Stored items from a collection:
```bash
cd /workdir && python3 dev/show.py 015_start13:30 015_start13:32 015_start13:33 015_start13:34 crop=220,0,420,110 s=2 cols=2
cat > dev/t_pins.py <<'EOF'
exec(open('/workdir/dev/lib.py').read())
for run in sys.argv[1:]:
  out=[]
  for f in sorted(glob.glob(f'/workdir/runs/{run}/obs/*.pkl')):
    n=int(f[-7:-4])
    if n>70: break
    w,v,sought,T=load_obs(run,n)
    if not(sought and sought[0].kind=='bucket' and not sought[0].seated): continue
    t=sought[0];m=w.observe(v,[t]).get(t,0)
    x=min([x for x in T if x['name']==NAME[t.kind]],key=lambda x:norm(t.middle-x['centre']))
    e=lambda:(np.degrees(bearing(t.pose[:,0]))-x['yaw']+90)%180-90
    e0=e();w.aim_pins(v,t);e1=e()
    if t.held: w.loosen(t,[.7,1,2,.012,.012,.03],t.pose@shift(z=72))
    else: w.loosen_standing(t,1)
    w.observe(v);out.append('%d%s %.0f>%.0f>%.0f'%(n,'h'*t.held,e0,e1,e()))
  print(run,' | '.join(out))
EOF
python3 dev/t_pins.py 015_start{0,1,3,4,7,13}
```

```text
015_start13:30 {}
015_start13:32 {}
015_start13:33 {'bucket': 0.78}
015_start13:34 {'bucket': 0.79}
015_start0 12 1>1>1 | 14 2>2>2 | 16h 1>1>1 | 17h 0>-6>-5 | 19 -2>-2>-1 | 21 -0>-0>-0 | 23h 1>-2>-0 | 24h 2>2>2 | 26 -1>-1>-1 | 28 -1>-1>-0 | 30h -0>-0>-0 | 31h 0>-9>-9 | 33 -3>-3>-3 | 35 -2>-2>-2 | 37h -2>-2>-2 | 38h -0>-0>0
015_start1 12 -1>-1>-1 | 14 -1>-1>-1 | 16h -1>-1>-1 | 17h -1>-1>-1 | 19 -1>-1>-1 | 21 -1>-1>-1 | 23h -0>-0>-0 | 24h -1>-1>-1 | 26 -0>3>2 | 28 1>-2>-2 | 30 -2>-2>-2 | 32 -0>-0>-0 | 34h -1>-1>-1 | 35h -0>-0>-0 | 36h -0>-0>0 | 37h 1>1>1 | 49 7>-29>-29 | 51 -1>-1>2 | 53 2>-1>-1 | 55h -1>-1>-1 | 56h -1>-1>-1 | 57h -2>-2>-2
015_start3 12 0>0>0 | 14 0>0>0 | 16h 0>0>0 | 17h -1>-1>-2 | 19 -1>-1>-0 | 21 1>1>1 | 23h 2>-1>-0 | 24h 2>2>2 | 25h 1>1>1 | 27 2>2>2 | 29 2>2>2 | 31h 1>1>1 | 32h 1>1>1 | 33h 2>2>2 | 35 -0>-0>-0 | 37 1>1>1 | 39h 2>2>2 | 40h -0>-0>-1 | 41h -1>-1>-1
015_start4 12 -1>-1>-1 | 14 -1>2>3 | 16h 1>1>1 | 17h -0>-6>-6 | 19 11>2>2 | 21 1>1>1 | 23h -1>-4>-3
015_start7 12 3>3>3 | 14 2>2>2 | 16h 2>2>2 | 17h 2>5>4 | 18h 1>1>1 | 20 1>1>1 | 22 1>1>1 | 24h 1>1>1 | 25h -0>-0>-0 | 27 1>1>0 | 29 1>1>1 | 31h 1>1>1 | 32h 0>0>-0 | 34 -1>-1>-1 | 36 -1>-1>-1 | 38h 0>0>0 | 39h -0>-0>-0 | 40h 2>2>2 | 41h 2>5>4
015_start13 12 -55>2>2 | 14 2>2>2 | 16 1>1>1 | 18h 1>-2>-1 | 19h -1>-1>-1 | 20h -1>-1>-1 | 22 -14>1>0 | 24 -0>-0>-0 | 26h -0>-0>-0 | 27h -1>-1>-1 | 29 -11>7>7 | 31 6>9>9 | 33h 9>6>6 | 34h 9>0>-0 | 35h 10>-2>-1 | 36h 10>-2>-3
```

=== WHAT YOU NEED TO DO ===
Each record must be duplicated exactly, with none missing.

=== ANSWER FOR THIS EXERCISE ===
```bash
cd /workdir && python3 dev/show.py 015_start13:30 015_start13:32 015_start13:33 015_start13:34 crop=220,0,420,110 s=2 cols=2
cat > dev/t_pins.py <<'EOF'
exec(open('/workdir/dev/lib.py').read())
for run in sys.argv[1:]:
  out=[]
  for f in sorted(glob.glob(f'/workdir/runs/{run}/obs/*.pkl')):
    n=int(f[-7:-4])
    if n>70: break
    w,v,sought,T=load_obs(run,n)
    if not(sought and sought[0].kind=='bucket' and not sought[0].seated): continue
    t=sought[0];m=w.observe(v,[t]).get(t,0)
    x=min([x for x in T if x['name']==NAME[t.kind]],key=lambda x:norm(t.middle-x['centre']))
    e=lambda:(np.degrees(bearing(t.pose[:,0]))-x['yaw']+90)%180-90
    e0=e();w.aim_pins(v,t);e1=e()
    if t.held: w.loosen(t,[.7,1,2,.012,.012,.03],t.pose@shift(z=72))
    else: w.loosen_standing(t,1)
    w.observe(v);out.append('%d%s %.0f>%.0f>%.0f'%(n,'h'*t.held,e0,e1,e()))
  print(run,' | '.join(out))
EOF
python3 dev/t_pins.py 015_start{0,1,3,4,7,13}
```

```text
015_start13:30 {}
015_start13:32 {}
015_start13:33 {'bucket': 0.78}
015_start13:34 {'bucket': 0.79}
015_start0 12 1>1>1 | 14 2>2>2 | 16h 1>1>1 | 17h 0>-6>-5 | 19 -2>-2>-1 | 21 -0>-0>-0 | 23h 1>-2>-0 | 24h 2>2>2 | 26 -1>-1>-1 | 28 -1>-1>-0 | 30h -0>-0>-0 | 31h 0>-9>-9 | 33 -3>-3>-3 | 35 -2>-2>-2 | 37h -2>-2>-2 | 38h -0>-0>0
015_start1 12 -1>-1>-1 | 14 -1>-1>-1 | 16h -1>-1>-1 | 17h -1>-1>-1 | 19 -1>-1>-1 | 21 -1>-1>-1 | 23h -0>-0>-0 | 24h -1>-1>-1 | 26 -0>3>2 | 28 1>-2>-2 | 30 -2>-2>-2 | 32 -0>-0>-0 | 34h -1>-1>-1 | 35h -0>-0>-0 | 36h -0>-0>0 | 37h 1>1>1 | 49 7>-29>-29 | 51 -1>-1>2 | 53 2>-1>-1 | 55h -1>-1>-1 | 56h -1>-1>-1 | 57h -2>-2>-2
015_start3 12 0>0>0 | 14 0>0>0 | 16h 0>0>0 | 17h -1>-1>-2 | 19 -1>-1>-0 | 21 1>1>1 | 23h 2>-1>-0 | 24h 2>2>2 | 25h 1>1>1 | 27 2>2>2 | 29 2>2>2 | 31h 1>1>1 | 32h 1>1>1 | 33h 2>2>2 | 35 -0>-0>-0 | 37 1>1>1 | 39h 2>2>2 | 40h -0>-0>-1 | 41h -1>-1>-1
015_start4 12 -1>-1>-1 | 14 -1>2>3 | 16h 1>1>1 | 17h -0>-6>-6 | 19 11>2>2 | 21 1>1>1 | 23h -1>-4>-3
015_start7 12 3>3>3 | 14 2>2>2 | 16h 2>2>2 | 17h 2>5>4 | 18h 1>1>1 | 20 1>1>1 | 22 1>1>1 | 24h 1>1>1 | 25h -0>-0>-0 | 27 1>1>0 | 29 1>1>1 | 31h 1>1>1 | 32h 0>0>-0 | 34 -1>-1>-1 | 36 -1>-1>-1 | 38h 0>0>0 | 39h -0>-0>-0 | 40h 2>2>2 | 41h 2>5>4
015_start13 12 -55>2>2 | 14 2>2>2 | 16 1>1>1 | 18h 1>-2>-1 | 19h -1>-1>-1 | 20h -1>-1>-1 | 22 -14>1>0 | 24 -0>-0>-0 | 26h -0>-0>-0 | 27h -1>-1>-1 | 29 -11>7>7 | 31 6>9>9 | 33h 9>6>6 | 34h 9>0>-0 | 35h 10>-2>-1 | 36h 10>-2>-3
```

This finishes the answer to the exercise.